Лиля подошла к столу, задевая головой потолок. За шиворот сыпалась труха, зато там не было никаких снежных пауков.
Она взяла бутылку с зеленой, криво приляпанной бумажкой, жидкость плеснула внутри. Лиля отвинтила крышку и понюхала. Сомнений не было никаких, она зажмурилась и глотнула.
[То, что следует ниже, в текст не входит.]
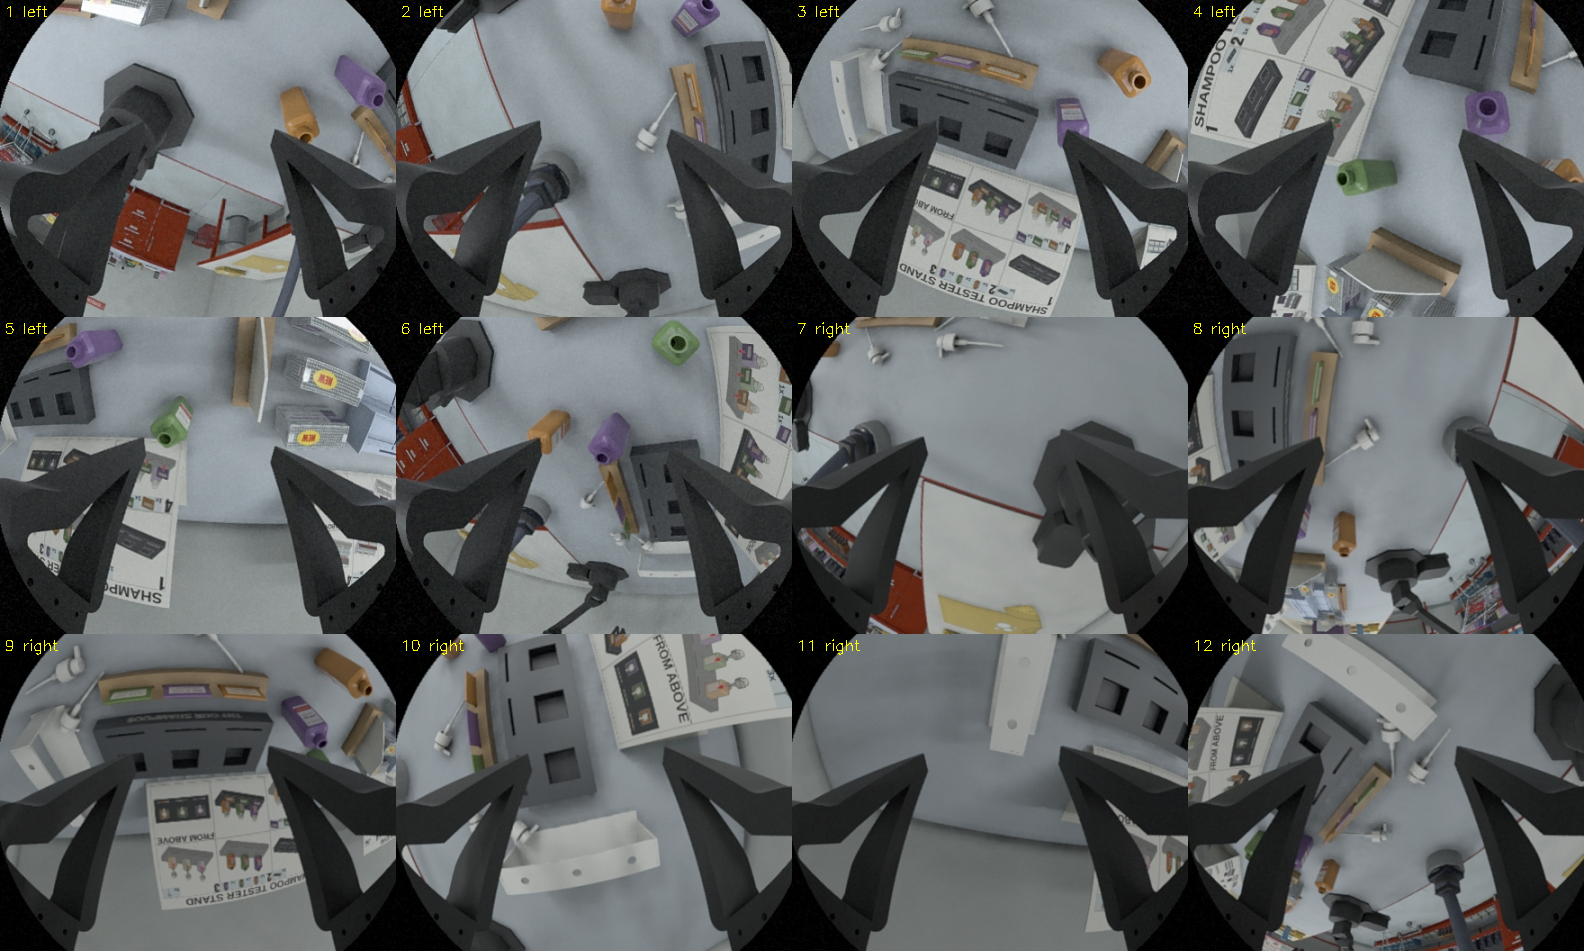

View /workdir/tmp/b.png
Раз, другой, третий.
На той планете, с которой принес ее звездолет, она непременно закашлялась бы, слезы выступили бы на глаза, она стала бы хватать себя за горло и дышать открытым ртом.
На этой планете она крепко вытерла рот рукавом телогрейки и громко сказала:
– Спасибо! – тем, кто оставил здесь водку, спички, дрова, телогрейку, свечку.
Тем, кто оставил Лиле Молчановой жизнь.
Хотя бы на какое-то время.
Потом она решительно включила приемник.
Никакой паники не будет. Лиля Молчанова просто вытолкает ее вон из своего убежища. Если ей предстоит еще какое-то время пожить до смерти – она будет жить с музыкой. В прямом смысле этого слова.
– В эфире радио «Пурга» и Олег Преображенцев.
Лиля села на нары.
– Я хочу повторить главную сегодняшнюю новость. Пропала моя соведущая Лилия Молчанова, вы все ее прекрасно знаете по нескольким программам, которые мы провели вместе. Если вам что-нибудь известно о ней, звоните нам, пограничникам или по любому из дежурных телефонов. Нам обязательно передадут. Лиля, если вдруг ты меня слышишь…
– Я тебя слышу отлично, – негромко сказала Лиля в землянке.
– …позвони немедленно.
– Я не могу позвонить, Олег.
– Мы тебя ищем. Мы тебя найдем. Держись, где бы ты ни была.
Она вдруг увидела его – в наушниках, перед микрофоном. Желтое от загара остроугольное лицо, узкие глаза.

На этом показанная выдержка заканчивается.